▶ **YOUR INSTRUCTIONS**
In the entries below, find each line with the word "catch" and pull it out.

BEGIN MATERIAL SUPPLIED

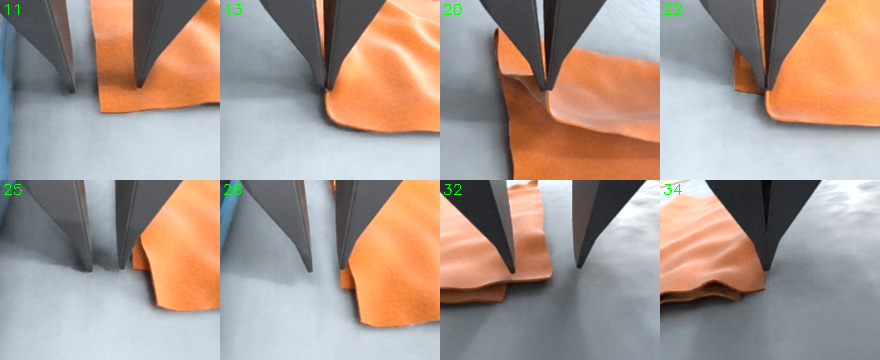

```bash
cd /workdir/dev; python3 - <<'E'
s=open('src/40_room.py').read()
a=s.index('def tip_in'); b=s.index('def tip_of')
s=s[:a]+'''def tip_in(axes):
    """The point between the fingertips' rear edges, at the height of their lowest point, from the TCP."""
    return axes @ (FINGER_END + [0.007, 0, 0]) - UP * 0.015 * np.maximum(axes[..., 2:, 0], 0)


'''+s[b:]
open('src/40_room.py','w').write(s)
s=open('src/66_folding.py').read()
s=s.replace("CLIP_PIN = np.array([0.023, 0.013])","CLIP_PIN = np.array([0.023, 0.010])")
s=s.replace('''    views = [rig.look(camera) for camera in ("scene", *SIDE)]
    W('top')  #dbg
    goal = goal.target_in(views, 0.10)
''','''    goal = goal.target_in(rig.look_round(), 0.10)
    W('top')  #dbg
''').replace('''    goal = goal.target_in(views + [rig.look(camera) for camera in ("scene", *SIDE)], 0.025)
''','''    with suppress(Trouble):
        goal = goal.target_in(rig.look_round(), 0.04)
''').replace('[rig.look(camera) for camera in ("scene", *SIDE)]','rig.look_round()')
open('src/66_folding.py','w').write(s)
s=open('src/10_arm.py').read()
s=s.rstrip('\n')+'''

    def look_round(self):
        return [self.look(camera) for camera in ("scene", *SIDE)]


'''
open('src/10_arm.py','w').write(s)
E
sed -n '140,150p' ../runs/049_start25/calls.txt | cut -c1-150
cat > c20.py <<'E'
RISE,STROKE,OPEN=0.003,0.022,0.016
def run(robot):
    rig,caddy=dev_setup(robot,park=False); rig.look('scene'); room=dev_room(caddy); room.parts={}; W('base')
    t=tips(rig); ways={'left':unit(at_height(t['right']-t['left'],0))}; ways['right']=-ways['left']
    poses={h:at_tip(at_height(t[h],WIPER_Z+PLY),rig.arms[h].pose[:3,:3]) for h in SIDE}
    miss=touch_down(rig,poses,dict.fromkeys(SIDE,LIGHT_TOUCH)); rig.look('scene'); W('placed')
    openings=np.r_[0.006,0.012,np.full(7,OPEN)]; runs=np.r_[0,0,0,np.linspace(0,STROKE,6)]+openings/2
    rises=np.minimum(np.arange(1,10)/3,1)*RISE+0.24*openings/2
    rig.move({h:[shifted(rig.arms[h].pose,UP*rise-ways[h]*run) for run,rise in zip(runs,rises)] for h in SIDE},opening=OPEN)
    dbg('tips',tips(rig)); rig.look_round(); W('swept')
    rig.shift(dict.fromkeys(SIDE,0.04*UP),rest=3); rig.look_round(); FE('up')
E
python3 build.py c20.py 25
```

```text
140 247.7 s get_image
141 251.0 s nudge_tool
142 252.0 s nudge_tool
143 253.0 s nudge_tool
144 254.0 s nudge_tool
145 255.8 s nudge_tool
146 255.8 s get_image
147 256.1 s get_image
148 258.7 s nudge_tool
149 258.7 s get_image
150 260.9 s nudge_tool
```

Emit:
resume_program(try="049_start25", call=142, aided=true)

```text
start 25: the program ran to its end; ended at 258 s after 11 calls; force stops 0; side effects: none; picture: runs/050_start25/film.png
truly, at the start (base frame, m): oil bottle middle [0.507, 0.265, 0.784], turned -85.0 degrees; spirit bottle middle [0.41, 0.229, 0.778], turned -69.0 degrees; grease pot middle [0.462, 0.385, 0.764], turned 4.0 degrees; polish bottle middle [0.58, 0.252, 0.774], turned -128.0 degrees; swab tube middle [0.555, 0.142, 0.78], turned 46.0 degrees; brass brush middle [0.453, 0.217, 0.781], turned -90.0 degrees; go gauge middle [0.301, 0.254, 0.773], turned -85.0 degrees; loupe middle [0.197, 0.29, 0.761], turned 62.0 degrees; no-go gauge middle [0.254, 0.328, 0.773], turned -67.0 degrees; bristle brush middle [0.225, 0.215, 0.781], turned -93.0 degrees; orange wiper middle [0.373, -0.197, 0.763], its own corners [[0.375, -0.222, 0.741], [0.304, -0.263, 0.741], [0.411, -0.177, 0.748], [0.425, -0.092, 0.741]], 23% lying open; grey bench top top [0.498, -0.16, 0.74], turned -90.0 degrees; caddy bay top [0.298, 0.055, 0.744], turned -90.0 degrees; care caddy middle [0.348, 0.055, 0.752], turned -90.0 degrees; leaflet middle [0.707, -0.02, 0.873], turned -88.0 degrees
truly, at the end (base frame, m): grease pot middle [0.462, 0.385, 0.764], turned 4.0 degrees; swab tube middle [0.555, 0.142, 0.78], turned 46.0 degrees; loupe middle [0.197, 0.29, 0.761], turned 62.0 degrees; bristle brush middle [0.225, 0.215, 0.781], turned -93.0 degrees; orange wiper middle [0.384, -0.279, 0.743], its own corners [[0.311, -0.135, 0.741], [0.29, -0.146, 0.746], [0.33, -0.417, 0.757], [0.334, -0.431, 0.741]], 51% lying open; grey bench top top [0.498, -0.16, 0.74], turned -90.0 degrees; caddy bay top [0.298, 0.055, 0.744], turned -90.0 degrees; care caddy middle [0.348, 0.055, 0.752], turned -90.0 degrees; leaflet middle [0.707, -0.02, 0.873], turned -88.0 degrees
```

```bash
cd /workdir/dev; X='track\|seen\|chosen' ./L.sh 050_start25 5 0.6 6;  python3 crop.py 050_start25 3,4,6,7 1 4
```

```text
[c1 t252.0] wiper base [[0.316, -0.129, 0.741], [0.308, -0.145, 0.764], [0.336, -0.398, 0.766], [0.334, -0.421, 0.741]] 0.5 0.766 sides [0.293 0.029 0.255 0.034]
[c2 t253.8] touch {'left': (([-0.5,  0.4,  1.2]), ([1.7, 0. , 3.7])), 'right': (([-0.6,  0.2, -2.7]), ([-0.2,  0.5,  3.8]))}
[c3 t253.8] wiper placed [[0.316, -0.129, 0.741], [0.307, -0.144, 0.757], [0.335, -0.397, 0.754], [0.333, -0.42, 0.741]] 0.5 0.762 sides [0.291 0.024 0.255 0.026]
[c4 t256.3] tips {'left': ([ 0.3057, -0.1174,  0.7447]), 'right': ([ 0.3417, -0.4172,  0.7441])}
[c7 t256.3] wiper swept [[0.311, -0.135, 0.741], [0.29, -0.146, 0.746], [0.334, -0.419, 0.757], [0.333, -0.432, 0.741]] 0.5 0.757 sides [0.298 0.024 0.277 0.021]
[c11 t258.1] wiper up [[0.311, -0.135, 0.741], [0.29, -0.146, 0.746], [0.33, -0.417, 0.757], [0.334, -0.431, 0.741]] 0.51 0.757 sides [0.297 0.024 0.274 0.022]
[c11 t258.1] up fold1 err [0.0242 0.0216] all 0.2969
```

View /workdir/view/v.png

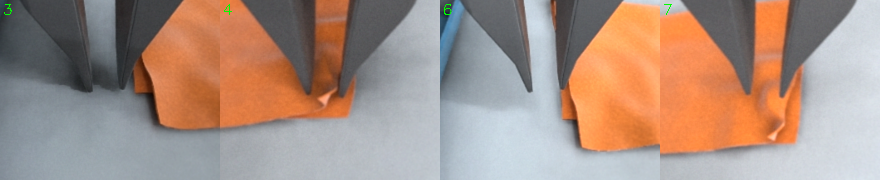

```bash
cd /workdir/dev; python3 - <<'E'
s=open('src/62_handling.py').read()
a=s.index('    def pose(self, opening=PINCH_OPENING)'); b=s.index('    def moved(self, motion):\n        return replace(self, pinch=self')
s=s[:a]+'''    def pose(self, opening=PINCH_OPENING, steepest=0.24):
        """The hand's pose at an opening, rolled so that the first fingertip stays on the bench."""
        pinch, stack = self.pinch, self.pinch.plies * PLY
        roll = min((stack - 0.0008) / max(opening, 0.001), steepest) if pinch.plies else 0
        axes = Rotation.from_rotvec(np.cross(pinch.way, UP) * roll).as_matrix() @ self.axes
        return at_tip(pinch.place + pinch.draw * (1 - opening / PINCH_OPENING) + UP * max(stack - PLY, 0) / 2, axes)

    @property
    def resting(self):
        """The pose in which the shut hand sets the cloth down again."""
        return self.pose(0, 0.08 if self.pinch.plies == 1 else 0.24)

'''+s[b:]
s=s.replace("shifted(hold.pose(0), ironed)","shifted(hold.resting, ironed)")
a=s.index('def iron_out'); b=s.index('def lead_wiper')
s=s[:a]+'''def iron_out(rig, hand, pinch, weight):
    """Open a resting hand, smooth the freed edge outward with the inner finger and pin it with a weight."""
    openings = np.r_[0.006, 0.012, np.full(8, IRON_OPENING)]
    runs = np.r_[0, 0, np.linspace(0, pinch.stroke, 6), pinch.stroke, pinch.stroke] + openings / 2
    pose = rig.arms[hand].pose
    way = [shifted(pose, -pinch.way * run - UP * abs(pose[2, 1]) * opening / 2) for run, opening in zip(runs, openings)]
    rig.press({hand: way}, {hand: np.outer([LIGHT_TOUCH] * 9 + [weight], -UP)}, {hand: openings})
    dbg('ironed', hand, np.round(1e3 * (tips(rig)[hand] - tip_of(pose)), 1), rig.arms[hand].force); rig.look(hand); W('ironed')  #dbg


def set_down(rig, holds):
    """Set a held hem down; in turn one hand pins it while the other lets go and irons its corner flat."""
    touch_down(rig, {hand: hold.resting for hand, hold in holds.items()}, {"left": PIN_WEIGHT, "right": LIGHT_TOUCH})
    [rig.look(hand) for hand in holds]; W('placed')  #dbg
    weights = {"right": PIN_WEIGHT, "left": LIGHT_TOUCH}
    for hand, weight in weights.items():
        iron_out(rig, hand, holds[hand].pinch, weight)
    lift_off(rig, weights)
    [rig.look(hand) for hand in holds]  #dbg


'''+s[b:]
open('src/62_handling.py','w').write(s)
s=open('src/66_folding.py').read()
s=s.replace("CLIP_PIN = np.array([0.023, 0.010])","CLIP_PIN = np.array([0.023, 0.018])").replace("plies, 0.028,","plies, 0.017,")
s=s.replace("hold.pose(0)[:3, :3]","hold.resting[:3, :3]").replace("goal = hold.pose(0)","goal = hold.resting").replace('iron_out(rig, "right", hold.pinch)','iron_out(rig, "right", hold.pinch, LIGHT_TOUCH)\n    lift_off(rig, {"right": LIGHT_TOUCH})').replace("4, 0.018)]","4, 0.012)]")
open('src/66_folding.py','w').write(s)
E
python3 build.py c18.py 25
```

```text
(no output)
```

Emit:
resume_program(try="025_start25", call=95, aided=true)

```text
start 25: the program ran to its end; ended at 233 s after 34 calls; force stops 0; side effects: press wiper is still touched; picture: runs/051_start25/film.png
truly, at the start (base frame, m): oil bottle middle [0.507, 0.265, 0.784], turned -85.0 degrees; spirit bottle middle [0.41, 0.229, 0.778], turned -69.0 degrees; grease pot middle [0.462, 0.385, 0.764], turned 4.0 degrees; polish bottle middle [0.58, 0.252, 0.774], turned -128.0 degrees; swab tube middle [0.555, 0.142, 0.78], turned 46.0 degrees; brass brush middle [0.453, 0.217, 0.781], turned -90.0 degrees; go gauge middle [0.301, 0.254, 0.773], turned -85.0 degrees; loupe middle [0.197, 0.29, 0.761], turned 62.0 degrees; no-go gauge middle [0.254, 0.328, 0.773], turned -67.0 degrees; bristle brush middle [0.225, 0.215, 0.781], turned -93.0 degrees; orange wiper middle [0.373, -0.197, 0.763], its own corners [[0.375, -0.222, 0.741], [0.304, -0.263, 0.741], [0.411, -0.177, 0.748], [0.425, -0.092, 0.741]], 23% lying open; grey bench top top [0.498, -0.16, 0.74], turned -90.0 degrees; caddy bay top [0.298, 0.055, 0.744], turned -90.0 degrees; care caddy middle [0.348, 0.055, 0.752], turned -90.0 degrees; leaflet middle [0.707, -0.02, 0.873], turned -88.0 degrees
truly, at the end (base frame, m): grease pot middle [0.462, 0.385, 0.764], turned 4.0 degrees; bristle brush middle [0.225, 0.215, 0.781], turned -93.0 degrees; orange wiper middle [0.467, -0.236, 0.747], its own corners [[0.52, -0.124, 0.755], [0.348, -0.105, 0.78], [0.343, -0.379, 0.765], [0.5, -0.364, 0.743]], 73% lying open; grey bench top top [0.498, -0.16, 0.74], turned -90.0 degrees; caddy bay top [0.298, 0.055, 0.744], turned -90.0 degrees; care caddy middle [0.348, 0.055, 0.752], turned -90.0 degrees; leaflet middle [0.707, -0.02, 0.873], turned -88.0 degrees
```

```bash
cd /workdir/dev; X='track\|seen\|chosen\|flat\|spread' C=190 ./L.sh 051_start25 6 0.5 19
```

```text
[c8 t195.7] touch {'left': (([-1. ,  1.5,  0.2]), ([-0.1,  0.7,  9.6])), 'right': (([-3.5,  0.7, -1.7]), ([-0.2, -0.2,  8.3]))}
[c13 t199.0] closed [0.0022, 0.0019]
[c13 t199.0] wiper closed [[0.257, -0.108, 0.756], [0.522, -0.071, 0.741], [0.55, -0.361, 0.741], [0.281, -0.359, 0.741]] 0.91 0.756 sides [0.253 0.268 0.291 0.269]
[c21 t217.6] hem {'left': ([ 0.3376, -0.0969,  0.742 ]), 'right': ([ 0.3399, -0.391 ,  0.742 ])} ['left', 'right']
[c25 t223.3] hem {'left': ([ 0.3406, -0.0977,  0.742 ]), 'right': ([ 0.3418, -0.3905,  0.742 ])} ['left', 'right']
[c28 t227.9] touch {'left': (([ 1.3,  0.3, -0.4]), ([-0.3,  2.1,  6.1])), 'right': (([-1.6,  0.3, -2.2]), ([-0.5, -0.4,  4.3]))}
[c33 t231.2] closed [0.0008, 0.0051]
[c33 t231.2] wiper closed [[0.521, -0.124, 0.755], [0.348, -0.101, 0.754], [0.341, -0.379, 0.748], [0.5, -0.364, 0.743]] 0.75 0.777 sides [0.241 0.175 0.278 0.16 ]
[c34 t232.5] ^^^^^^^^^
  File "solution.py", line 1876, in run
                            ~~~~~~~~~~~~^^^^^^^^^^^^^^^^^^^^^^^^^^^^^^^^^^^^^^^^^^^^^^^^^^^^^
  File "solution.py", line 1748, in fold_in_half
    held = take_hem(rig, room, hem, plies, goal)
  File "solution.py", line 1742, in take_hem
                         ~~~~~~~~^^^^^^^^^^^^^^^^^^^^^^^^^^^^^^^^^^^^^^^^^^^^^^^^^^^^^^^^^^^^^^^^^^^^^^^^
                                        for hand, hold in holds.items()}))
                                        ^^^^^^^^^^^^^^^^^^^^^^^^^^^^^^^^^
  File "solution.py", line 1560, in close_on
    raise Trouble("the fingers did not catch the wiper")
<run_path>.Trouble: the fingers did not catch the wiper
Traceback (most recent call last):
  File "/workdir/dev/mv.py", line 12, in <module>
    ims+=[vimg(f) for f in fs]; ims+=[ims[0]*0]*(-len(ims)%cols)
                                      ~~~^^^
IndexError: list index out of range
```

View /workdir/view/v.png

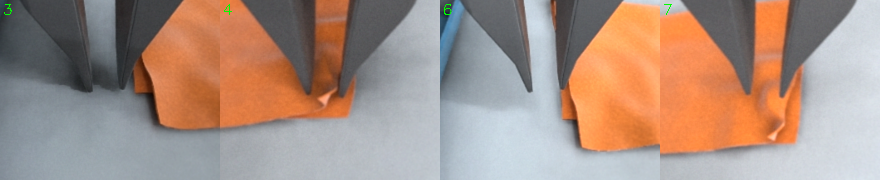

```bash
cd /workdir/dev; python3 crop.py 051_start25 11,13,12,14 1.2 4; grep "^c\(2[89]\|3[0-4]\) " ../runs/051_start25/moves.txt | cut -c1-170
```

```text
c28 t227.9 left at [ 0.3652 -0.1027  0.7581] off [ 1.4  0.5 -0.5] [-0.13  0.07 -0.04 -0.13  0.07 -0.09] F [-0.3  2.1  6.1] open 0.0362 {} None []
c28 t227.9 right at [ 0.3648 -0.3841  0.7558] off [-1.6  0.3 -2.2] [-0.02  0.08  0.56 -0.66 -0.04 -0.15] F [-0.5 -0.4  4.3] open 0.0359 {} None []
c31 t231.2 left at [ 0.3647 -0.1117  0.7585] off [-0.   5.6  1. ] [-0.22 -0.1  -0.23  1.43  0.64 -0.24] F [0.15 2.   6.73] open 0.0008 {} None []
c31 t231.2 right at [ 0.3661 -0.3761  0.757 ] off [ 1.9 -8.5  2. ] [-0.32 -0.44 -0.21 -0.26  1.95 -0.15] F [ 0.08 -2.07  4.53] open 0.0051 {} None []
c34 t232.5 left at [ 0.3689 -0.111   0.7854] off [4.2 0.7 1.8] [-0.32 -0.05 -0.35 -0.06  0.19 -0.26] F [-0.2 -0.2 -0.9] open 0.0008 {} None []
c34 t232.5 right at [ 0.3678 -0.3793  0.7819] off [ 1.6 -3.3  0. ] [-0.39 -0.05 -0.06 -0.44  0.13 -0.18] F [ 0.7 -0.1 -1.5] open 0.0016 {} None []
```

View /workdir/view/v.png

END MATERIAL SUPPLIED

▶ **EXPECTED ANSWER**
    raise Trouble("the fingers did not catch the wiper")
<run_path>.Trouble: the fingers did not catch the wiper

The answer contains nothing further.